Хозяин быстро догадался, что посетители из карантина, но, получив серебряную монету, промолчал, только подал ужин в комнату, да в горячее вино сыпанул изрядно перцу, защищаясь от заразы.
Комнату циркачи сняли одну на всех: Анни, как единственная дама, улеглась на узкую кровать с бугристым соломенным тюфяком, а мужчинам достались точно такие же тюфяки, раскатанные на полу.
Ночью девушка несколько раз просыпалась от непривычной тишины: циркачи спали тихо. И стены в трактире были довольно толстыми, ей не хватало стонов, хрипов, кашля. Карантинная болячка часто осложнялась удушьем. При воспоминании об этом, из глаз медленно потекли слезы, и девочка подушкой заглушала всхлипы.

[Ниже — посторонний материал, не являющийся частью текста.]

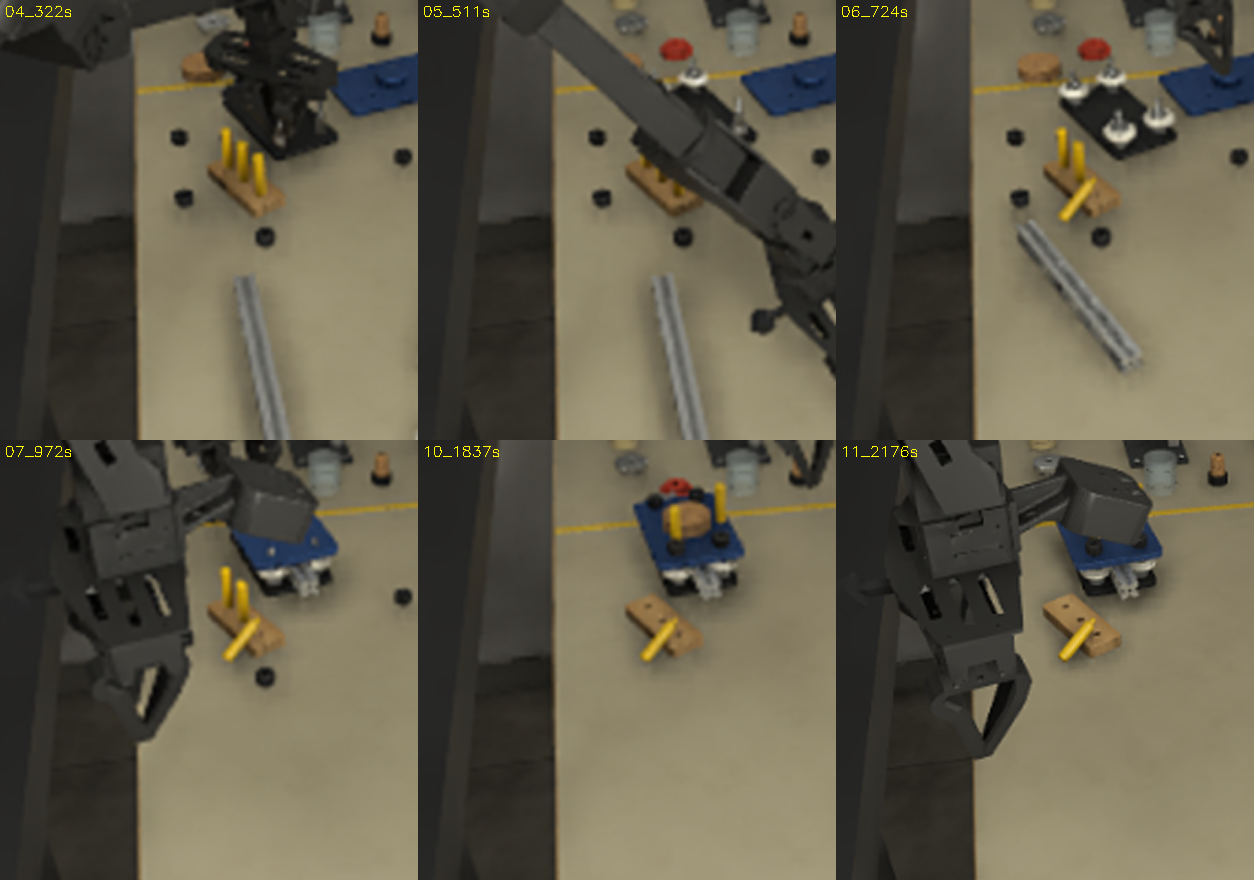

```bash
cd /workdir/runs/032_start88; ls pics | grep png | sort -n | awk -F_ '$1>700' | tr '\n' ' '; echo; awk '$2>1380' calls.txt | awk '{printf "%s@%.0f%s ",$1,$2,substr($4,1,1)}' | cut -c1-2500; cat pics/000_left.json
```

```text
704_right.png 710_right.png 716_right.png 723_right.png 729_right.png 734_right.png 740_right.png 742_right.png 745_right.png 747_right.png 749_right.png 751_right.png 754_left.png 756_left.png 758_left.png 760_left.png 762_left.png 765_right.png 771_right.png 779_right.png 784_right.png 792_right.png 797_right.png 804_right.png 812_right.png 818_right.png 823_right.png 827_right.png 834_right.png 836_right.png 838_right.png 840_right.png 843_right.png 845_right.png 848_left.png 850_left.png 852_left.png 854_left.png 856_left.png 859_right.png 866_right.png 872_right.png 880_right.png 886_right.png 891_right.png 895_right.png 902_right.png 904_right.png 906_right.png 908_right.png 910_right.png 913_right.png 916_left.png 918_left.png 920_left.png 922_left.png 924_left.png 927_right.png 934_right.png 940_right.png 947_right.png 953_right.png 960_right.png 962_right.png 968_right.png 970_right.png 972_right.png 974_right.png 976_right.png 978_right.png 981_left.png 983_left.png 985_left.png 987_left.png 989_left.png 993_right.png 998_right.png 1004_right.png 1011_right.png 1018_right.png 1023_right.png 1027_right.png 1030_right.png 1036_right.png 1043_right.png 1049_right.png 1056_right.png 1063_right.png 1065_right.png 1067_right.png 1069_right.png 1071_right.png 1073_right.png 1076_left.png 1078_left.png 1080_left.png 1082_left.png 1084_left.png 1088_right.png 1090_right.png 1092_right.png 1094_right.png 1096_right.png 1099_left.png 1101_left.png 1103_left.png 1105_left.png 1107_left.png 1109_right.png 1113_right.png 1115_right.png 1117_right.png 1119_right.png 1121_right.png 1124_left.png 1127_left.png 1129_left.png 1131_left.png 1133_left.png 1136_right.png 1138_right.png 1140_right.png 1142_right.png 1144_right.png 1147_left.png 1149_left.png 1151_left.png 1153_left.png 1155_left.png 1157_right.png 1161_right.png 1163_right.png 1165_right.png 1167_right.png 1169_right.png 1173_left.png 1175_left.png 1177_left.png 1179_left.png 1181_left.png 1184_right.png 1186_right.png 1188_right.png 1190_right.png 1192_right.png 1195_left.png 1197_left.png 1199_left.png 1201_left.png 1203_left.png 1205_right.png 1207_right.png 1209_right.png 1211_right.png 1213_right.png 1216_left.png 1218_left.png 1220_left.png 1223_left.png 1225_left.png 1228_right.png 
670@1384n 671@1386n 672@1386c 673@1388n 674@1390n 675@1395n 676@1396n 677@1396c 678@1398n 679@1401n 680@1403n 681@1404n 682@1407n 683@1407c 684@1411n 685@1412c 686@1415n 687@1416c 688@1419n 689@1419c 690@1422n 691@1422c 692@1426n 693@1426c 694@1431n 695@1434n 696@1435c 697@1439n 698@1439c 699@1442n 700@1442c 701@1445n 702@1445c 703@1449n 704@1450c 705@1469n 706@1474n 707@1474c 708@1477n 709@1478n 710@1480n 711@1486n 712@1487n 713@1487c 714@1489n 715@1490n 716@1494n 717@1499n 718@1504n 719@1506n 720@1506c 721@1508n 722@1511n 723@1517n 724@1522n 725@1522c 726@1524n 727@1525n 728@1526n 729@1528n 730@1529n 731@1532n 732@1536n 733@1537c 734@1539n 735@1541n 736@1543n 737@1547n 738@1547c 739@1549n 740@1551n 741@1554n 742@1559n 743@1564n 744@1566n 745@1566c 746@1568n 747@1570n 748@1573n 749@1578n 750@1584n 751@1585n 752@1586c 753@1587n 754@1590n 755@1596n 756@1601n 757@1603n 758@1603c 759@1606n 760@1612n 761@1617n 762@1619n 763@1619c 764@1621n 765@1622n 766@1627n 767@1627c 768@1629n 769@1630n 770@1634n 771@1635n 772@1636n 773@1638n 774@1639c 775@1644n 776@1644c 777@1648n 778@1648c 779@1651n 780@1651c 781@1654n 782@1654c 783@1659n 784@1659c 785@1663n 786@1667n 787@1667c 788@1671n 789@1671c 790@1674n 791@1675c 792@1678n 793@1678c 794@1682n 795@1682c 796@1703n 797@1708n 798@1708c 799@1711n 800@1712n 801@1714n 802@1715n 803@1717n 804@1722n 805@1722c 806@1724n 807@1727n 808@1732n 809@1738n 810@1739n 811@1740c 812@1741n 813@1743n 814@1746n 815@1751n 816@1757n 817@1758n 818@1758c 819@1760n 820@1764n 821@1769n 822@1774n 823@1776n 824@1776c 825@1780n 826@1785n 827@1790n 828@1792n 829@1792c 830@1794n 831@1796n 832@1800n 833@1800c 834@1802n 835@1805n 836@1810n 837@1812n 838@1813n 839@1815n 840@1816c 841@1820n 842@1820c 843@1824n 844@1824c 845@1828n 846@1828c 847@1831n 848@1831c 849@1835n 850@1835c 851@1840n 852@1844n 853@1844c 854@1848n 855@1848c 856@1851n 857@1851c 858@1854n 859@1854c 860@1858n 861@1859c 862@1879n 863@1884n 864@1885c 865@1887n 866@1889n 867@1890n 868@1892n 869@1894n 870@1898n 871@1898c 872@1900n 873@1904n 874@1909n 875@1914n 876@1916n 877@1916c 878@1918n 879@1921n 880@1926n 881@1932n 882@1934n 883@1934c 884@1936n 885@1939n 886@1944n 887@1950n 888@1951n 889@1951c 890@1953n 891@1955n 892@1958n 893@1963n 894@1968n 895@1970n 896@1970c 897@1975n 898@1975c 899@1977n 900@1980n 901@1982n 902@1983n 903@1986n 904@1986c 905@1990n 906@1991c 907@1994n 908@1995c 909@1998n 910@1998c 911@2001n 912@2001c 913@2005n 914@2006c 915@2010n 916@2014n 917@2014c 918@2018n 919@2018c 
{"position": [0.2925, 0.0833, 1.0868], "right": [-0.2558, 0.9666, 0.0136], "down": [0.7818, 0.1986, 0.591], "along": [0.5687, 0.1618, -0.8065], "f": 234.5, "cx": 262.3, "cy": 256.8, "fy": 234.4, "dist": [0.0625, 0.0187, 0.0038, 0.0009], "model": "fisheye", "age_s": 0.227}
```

В тяжком ночном безмолвии опять навалились думы. Так все же: Инира или Аннелора? У нее появилась возможность рассказать о себе новым друзьям. Но как они примут такую новость? Тощая девчонка, едва не отправившаяся на Радужный Мост – знатная девица? Нет, пока рано, сначала нужно увидеть Фредди и попросить его наградить циркачей по-королевски!
Под утро Анни все же забылась тревожным коротким сном и увидела выплывшее из небытия лица родителей, графа. Сердце тревожно забилось: она вспомнила, что ее, скорее всего, ищут!